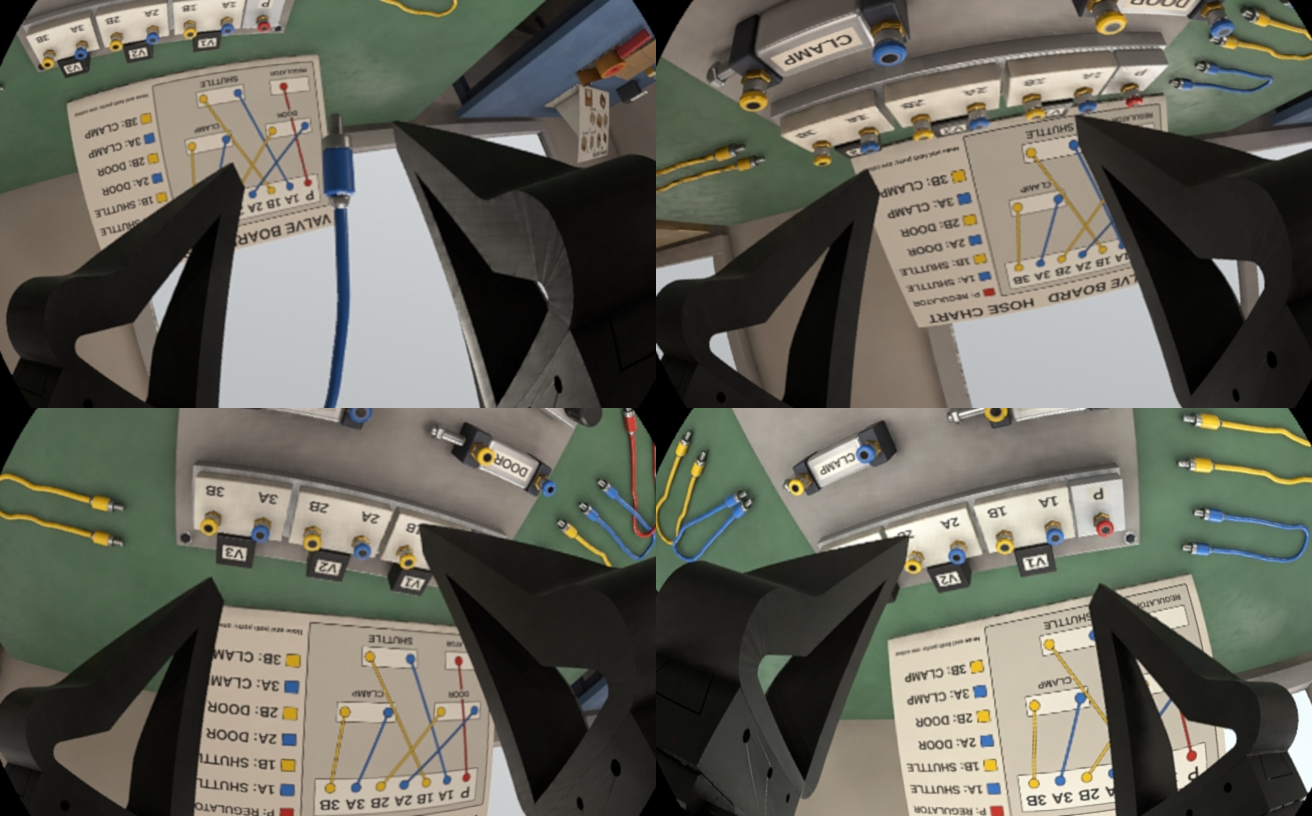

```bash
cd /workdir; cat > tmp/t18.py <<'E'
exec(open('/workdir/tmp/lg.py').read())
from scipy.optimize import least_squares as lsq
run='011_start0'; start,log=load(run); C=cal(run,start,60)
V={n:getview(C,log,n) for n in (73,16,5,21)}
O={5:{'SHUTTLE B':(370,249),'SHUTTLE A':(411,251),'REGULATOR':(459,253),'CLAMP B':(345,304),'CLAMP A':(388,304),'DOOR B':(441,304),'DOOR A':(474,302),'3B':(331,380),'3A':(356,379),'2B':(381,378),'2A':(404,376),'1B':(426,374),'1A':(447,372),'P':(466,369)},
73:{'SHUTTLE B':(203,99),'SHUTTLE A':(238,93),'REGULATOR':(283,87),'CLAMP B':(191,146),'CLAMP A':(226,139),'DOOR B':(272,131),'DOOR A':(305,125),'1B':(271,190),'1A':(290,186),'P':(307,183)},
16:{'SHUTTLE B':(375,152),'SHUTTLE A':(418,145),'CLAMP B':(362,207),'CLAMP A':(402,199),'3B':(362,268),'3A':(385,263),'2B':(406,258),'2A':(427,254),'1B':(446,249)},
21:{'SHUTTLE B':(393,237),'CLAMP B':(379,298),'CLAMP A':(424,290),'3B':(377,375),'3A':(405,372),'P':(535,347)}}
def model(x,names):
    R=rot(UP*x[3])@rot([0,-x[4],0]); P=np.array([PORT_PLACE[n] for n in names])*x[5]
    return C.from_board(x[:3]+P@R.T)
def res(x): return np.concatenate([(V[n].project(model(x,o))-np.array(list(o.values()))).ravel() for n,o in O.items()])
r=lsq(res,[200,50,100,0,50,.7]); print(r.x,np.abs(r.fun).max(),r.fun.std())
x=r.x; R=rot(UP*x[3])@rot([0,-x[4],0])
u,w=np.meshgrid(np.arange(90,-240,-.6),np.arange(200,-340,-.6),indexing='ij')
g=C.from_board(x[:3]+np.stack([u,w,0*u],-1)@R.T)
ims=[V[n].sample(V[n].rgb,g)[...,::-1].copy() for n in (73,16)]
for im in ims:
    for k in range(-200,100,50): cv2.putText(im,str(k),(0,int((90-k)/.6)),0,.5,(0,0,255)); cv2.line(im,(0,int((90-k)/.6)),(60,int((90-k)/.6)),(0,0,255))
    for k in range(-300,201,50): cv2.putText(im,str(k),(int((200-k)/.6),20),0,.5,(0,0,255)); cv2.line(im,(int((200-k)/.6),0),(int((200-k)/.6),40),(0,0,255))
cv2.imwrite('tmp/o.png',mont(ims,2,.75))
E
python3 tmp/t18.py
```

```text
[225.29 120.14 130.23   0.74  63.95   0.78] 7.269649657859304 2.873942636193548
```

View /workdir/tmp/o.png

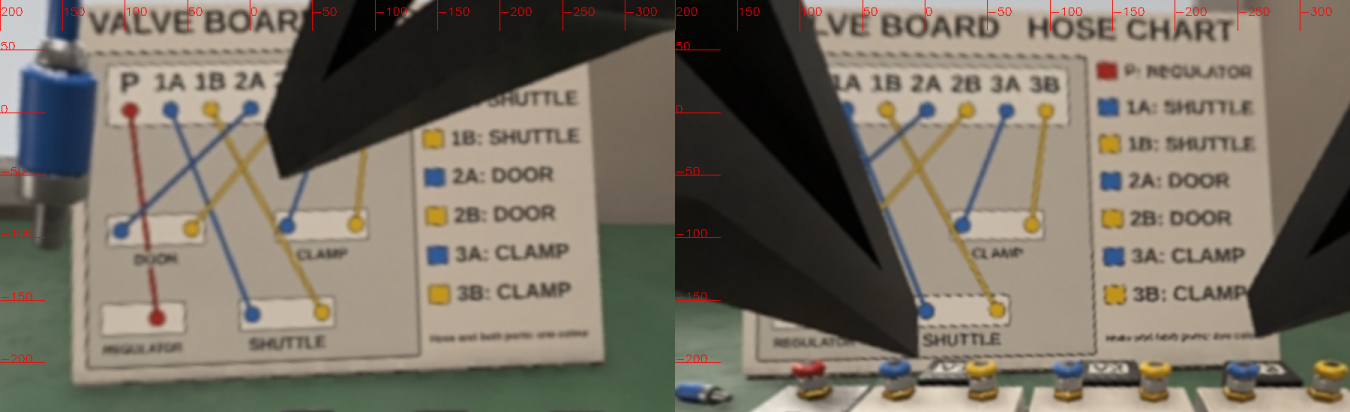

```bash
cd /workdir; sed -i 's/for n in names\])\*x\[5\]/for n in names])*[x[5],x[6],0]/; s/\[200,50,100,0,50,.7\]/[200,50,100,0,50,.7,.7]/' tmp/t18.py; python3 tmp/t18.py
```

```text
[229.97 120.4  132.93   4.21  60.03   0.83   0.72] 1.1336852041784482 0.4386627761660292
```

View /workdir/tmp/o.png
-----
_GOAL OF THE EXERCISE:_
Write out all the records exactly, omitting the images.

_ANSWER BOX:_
```bash
cd /workdir; cat > tmp/t18.py <<'E'
exec(open('/workdir/tmp/lg.py').read())
from scipy.optimize import least_squares as lsq
run='011_start0'; start,log=load(run); C=cal(run,start,60)
V={n:getview(C,log,n) for n in (73,16,5,21)}
O={5:{'SHUTTLE B':(370,249),'SHUTTLE A':(411,251),'REGULATOR':(459,253),'CLAMP B':(345,304),'CLAMP A':(388,304),'DOOR B':(441,304),'DOOR A':(474,302),'3B':(331,380),'3A':(356,379),'2B':(381,378),'2A':(404,376),'1B':(426,374),'1A':(447,372),'P':(466,369)},
73:{'SHUTTLE B':(203,99),'SHUTTLE A':(238,93),'REGULATOR':(283,87),'CLAMP B':(191,146),'CLAMP A':(226,139),'DOOR B':(272,131),'DOOR A':(305,125),'1B':(271,190),'1A':(290,186),'P':(307,183)},
16:{'SHUTTLE B':(375,152),'SHUTTLE A':(418,145),'CLAMP B':(362,207),'CLAMP A':(402,199),'3B':(362,268),'3A':(385,263),'2B':(406,258),'2A':(427,254),'1B':(446,249)},
21:{'SHUTTLE B':(393,237),'CLAMP B':(379,298),'CLAMP A':(424,290),'3B':(377,375),'3A':(405,372),'P':(535,347)}}
def model(x,names):
    R=rot(UP*x[3])@rot([0,-x[4],0]); P=np.array([PORT_PLACE[n] for n in names])*x[5]
    return C.from_board(x[:3]+P@R.T)
def res(x): return np.concatenate([(V[n].project(model(x,o))-np.array(list(o.values()))).ravel() for n,o in O.items()])
r=lsq(res,[200,50,100,0,50,.7]); print(r.x,np.abs(r.fun).max(),r.fun.std())
x=r.x; R=rot(UP*x[3])@rot([0,-x[4],0])
u,w=np.meshgrid(np.arange(90,-240,-.6),np.arange(200,-340,-.6),indexing='ij')
g=C.from_board(x[:3]+np.stack([u,w,0*u],-1)@R.T)
ims=[V[n].sample(V[n].rgb,g)[...,::-1].copy() for n in (73,16)]
for im in ims:
    for k in range(-200,100,50): cv2.putText(im,str(k),(0,int((90-k)/.6)),0,.5,(0,0,255)); cv2.line(im,(0,int((90-k)/.6)),(60,int((90-k)/.6)),(0,0,255))
    for k in range(-300,201,50): cv2.putText(im,str(k),(int((200-k)/.6),20),0,.5,(0,0,255)); cv2.line(im,(int((200-k)/.6),0),(int((200-k)/.6),40),(0,0,255))
cv2.imwrite('tmp/o.png',mont(ims,2,.75))
E
python3 tmp/t18.py
```

```text
[225.29 120.14 130.23   0.74  63.95   0.78] 7.269649657859304 2.873942636193548
```

View /workdir/tmp/o.png


```bash
cd /workdir; sed -i 's/for n in names\])\*x\[5\]/for n in names])*[x[5],x[6],0]/; s/\[200,50,100,0,50,.7\]/[200,50,100,0,50,.7,.7]/' tmp/t18.py; python3 tmp/t18.py
```

```text
[229.97 120.4  132.93   4.21  60.03   0.83   0.72] 1.1336852041784482 0.4386627761660292
```

View /workdir/tmp/o.png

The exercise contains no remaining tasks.